Время шло. Я навещала его почти ежедневно, приносила по указанию Мариши кефир, что-нибудь вкусненькое, но он ничего не ел. Столы были завалены едой, которую ему, очевидно, готовила Мариша. У него давно, с самого постановления, образовался какой-то странный невроз на почве еды, и он не мог есть, верней, ел с отвращением и смехотворно мало.

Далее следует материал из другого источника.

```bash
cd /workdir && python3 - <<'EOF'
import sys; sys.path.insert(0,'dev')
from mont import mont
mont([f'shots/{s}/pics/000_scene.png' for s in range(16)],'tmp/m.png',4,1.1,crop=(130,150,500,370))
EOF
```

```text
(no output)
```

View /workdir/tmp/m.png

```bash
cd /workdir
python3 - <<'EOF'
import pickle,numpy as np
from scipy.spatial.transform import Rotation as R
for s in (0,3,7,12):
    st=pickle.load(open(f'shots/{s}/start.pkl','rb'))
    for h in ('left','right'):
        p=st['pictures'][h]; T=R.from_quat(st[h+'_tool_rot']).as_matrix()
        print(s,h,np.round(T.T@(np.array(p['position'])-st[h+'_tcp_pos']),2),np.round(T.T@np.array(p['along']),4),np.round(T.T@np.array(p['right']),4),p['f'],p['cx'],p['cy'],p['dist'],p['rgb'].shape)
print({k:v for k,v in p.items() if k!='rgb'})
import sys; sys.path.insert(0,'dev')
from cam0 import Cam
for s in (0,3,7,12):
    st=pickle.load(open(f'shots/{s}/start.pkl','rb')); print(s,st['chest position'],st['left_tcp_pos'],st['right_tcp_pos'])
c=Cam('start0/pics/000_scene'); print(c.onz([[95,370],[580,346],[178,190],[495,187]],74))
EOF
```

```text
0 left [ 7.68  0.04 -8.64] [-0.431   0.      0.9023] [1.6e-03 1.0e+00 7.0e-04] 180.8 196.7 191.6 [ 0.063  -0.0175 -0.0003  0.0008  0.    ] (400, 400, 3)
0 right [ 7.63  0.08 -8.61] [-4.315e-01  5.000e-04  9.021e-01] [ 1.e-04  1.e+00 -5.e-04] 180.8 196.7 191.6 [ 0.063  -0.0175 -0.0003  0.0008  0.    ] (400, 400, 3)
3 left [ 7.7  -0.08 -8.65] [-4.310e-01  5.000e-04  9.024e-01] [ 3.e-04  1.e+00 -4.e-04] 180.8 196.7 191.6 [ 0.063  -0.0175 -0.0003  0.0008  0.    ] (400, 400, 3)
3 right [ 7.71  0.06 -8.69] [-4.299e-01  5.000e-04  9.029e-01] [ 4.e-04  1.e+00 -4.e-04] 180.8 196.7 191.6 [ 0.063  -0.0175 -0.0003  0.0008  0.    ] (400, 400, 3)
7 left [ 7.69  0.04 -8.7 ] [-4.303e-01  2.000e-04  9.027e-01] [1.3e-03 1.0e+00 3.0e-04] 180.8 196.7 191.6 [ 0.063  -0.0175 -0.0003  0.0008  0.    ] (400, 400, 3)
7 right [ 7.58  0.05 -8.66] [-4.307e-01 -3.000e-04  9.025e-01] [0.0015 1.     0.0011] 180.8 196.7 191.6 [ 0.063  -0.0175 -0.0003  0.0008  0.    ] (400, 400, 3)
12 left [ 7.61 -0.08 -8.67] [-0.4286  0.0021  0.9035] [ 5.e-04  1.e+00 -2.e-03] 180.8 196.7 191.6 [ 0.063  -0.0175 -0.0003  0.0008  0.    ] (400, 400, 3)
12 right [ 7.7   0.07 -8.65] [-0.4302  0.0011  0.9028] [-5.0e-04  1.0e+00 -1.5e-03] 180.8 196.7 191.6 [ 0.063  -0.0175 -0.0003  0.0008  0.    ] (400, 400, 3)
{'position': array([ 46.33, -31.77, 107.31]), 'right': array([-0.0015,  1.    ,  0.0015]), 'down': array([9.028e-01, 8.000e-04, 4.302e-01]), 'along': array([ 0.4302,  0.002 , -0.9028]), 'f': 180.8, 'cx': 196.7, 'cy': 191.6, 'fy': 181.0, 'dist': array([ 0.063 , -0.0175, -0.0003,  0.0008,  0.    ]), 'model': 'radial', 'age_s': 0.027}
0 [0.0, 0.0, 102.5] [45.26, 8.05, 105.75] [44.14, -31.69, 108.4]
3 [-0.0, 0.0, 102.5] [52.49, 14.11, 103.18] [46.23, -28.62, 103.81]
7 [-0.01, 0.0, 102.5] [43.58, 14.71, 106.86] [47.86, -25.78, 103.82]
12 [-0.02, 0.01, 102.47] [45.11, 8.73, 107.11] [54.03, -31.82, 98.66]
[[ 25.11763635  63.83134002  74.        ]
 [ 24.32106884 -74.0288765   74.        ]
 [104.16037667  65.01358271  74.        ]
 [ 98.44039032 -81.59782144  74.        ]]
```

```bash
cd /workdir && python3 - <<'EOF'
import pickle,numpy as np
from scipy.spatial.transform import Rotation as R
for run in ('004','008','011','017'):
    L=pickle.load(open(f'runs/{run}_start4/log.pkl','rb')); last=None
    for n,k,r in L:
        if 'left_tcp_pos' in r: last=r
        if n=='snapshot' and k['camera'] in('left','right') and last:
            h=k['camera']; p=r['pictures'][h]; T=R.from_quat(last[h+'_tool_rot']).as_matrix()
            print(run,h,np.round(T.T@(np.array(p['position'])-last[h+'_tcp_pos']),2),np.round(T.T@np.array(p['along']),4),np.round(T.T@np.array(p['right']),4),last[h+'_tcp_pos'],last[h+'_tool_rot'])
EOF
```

В один из дней я договорилась с Маришей, что принесу ему кефир и она мне откроет. Звоню — мне открывает Вера Вл., приехавшая с дачи и страшно обеспокоенная положением вещей. Зощенко был мрачен и совсем по-детски делал мне «страшные глаза» в сторону Веры Вл. Когда она вышла зачем-то из комнаты, он стал умолять меня, чтобы я убедила Веру Вл. уехать обратно на дачу. Я перешла к ней в комнату и посоветовала ей ехать на дачу и по телефону узнавать о его состоянии с тем, чтобы в случае необходимости немедленно приехать в город. Вера Вл. уже в общем не возражала, соглашалась с тем, что Марина его кормит и смотрит за ним, жаловалась на его трудный характер и на его странности, или, как она говорила, «психоневрозы», на нежелание лечиться. Чувствовалось, что между ними очень много сложностей, и все это поднималось вновь и вновь, когда они были вместе. В общем, решили, что она уедет. Зощенко сказал ей, что, когда ему станет легче, он приедет в Сестрорецк. Она уехала.

Он сказал, что через день-два уедет в Сестрорецк, и чувствовалось, что ему даже уже хочется уехать из города.

Вскоре он действительно уехал в Сестрорецк.

И вот накануне нашего отъезда из Ленинграда звонит Зощенко. Он приехал на несколько дней в город по делам (думаю, в связи с хлопотами насчет персональной пенсии, которые ему очень досаждали, а пенсия была ему очень и очень нужна как некое реальное обеспечение) и хочет нас повидать. Вечером он к нам пришел.

Нужно сказать, что как раз в эти дни в газетах появилось постановление о музыке, окончательно реабилитирующая осужденных в 1948 году музыкантов, и, в частности, очень уважительно трактовался Шостакович. А Зощенко после сорок восьмого года как-то соотносил свою судьбу с судьбой Шостаковича, и это давало ему облегчение. Они были хорошо знакомы, Зощенко бывал у них в доме, дружил с его матерью. Шостакович тоже интересовался Зощенко, между ними существовала какая-то внутренняя связь. (Недаром потом, после смерти Зощенко, мы, навещая его могилу, несколько раз встречали там Шостаковича.)